Two possible implementations as discussed on https://d3js.zulipchat.com/#narrow/stream/273725-D3/topic/d3-scale

isFinite(t) ? a * (1 - t) + b * t : (b - a) * t + a

and

(t * t !== Infinity) ? a * (1 - t) + b * t : (b - a) * t + a

It’s doing exactly what it’s documented to do, so I’m not sure I consider this a bug. 0 * Infinity is NaN. Why is it useful to support Infinity?

I found the case while wanting to transform a domain extent (that accepts -Infinity and Infinity as valid) to a range extent, something like:

[-Infinity, Infinity].map(d3.scaleLinear())

and I expected having [-Infinity, Infinity] as the output, but got [NaN, NaN] instead.
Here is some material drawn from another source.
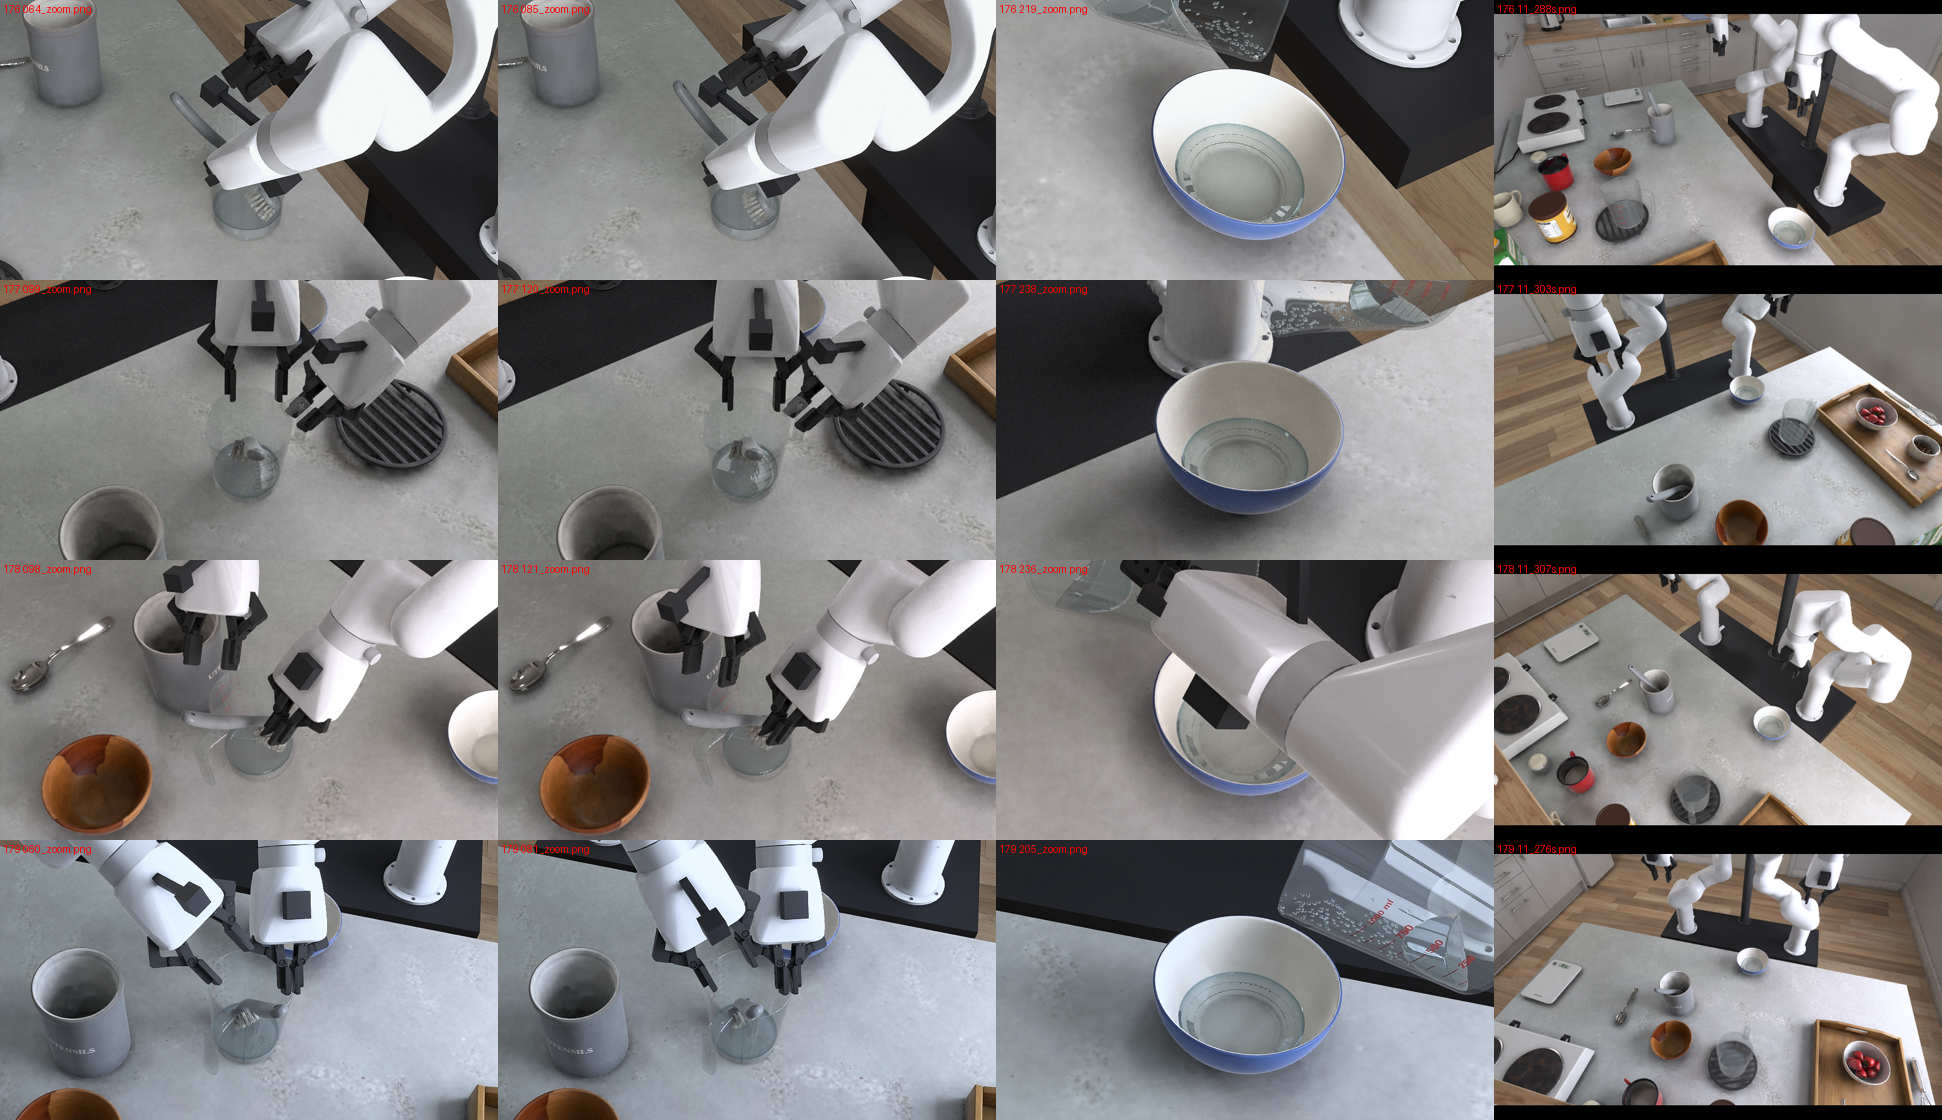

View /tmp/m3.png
It's not difficult to test for this case in my application, but I was wondering if it was the "normal" behavior. If it is, OK for me to close the issue.

For the record, another possible implementation by Jacob Rus:

lerp = (a, b, t) => {
  var y = a * (1 - t) + b * t;
  return (y === y) ? y : (b - a) * t
}

It’s doing exactly what it’s documented to do, so I’m not sure I consider this a bug. 0 * Infinity is NaN. Why is it useful to support Infinity?

This scale is a way of defining a certain linear function f. In the event that the slope is not 0, f(∞) should theoretically be ±∞, not undefined.

(Whether it is important or useful to support this edge case is debatable.)